Il fisioterapista piemontese, candidato al Nobel per la pace 2010, racconta in un nuovo libro i suoi vent'anni a Kabul, vicino alle vittime delle mine inespolse. L' inizio è difficile, ma nel tempo l'attività diventa sempre più coinvolgente. Perchè, racconta, aiutare un altro essere umano a camminare di nuovo, ripaga di tutto. Anche della paura delle bombe e delle tragedie di una guerra terribile. Che deve finire

Alberto Cairo, fisioterapistaAlberto Cairo, 52 anni, responsabile dei centri di riabilitazione del Comitato Internazionale della Croce Rossa in Afghanistan vive a Kabul dal 1990. Laureato in legge e fisioterapista è uno dei personaggi più stimati e autorevoli del mondo della cooperazione. Tanto che il suo nome era stato inserito nella lista dei candidati al Nobel per la pace 2010. Nel suo ultimo libro appena arrivato in libreria, Mosaico afagano, (edito da Einaudi) racconta vent’anni di vita e lavoro a Kabul dove dirige un programma a favore delle vittime delle mine inesplose e ha aperto cinque centri di riabilitazione fisica in cui hanno trovato cure e attenzioni oltre 95 mila pazienti.
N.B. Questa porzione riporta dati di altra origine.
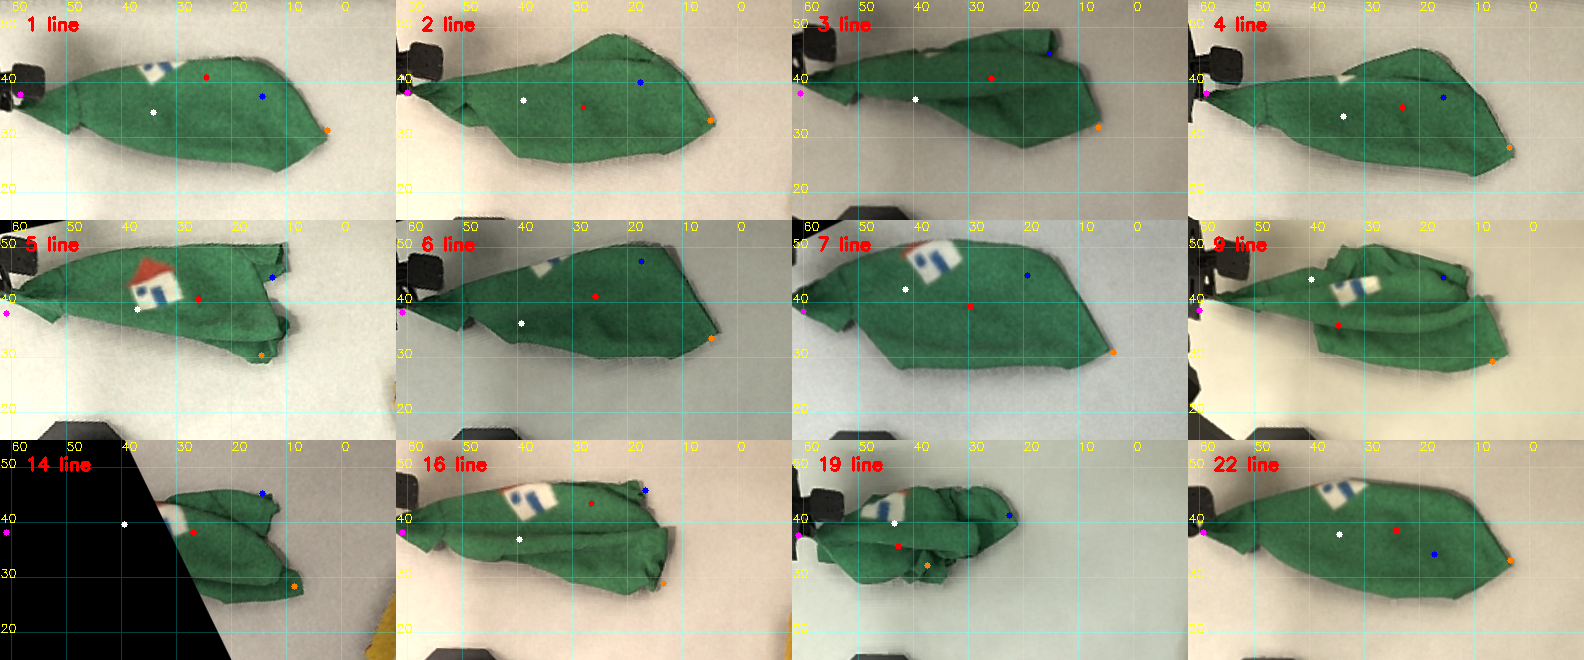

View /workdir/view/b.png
Eppure lui, schivo com’è, non vuole nemmeno essere chiamato dottore e non ama parlare di sè. La sua, però, è una storia bellissima che merita di essere raccontata perché ci vuole coraggio per reinventarsi una vita, rinunciare a una carriera di avvocato e mettere la propria esistenza al servizio di una popolazione inerme e sfortunata in un Paese difficile e lontano. Una storia che tiene alta la voce della pace e della dignità in mezzo al frastuono, al dolore e alla tragica assurdità della guerra.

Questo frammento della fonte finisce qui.